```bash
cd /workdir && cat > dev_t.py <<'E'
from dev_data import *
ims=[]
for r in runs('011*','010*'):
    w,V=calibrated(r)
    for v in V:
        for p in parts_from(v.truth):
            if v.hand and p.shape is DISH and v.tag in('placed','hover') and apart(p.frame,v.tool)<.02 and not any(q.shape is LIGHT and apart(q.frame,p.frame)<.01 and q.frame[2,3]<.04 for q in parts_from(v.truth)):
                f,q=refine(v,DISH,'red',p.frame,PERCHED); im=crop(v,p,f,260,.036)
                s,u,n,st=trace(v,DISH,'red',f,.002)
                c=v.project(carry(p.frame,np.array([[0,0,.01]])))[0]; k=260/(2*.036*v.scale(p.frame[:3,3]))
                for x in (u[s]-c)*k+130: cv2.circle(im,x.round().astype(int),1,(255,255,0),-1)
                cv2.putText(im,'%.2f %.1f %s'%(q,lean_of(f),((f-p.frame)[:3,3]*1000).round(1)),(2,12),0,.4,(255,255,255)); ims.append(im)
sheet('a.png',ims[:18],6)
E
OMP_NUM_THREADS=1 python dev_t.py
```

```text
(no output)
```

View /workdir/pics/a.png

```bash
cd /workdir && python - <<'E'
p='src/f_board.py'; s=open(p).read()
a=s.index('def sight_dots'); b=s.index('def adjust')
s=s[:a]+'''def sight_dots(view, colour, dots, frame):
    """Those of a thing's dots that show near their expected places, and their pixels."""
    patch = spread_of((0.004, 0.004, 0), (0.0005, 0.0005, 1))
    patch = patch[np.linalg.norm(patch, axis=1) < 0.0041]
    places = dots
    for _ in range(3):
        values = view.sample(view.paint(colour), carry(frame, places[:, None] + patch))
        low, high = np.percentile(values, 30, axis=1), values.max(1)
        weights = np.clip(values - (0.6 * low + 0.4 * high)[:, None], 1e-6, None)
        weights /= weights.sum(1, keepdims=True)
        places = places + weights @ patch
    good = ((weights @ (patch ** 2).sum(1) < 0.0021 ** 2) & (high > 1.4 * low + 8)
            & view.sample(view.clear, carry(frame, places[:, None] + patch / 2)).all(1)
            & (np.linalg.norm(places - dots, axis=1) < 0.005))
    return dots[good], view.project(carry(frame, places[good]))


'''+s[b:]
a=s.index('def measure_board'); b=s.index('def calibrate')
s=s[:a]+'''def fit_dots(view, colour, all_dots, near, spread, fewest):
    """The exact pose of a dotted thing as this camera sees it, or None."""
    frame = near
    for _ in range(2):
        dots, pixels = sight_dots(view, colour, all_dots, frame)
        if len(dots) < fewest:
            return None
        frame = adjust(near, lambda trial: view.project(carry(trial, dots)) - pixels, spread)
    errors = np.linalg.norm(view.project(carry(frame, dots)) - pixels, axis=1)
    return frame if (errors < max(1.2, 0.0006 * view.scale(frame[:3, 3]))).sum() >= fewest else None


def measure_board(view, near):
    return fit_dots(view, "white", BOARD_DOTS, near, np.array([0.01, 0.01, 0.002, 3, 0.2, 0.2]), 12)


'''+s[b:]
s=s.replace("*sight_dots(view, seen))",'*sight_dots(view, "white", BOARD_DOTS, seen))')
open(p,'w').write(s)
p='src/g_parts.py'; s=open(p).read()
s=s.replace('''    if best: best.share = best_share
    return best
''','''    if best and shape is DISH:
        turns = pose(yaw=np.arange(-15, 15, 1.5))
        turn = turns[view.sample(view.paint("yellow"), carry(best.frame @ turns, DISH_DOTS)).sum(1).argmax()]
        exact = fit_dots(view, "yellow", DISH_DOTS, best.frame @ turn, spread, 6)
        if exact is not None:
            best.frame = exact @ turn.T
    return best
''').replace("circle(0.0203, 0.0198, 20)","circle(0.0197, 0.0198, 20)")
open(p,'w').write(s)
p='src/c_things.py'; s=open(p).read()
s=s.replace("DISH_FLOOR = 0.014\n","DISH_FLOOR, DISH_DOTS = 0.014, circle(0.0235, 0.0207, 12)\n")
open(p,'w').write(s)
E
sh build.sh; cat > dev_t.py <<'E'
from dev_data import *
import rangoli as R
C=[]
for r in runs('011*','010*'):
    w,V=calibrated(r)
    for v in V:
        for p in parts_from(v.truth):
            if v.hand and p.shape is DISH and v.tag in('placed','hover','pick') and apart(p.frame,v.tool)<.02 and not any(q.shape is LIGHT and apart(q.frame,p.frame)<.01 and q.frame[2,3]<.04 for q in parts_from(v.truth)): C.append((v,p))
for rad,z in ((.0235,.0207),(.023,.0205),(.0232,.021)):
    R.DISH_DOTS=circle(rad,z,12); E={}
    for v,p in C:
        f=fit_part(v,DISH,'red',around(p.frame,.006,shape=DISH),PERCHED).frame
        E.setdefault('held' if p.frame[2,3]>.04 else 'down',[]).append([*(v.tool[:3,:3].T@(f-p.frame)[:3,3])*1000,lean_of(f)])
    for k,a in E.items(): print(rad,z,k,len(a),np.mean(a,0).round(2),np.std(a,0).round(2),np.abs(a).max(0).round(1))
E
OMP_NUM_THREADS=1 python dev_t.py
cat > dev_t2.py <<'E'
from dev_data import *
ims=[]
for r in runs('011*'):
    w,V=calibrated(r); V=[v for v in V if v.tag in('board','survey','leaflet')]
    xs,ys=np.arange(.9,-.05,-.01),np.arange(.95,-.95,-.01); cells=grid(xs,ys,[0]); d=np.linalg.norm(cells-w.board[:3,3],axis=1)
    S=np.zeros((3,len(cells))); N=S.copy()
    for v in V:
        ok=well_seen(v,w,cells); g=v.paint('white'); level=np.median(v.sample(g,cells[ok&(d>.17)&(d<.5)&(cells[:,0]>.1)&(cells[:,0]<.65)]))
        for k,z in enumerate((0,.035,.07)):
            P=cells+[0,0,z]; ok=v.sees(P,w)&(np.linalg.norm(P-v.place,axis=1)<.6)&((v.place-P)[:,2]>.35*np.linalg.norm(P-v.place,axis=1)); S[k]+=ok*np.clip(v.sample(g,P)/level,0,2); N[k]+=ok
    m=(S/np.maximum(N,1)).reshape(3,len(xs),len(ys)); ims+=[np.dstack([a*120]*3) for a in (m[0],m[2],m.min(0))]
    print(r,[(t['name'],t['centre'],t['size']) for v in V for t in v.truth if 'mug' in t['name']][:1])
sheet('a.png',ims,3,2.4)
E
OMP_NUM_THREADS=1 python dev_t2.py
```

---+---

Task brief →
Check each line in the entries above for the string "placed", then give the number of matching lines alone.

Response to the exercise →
2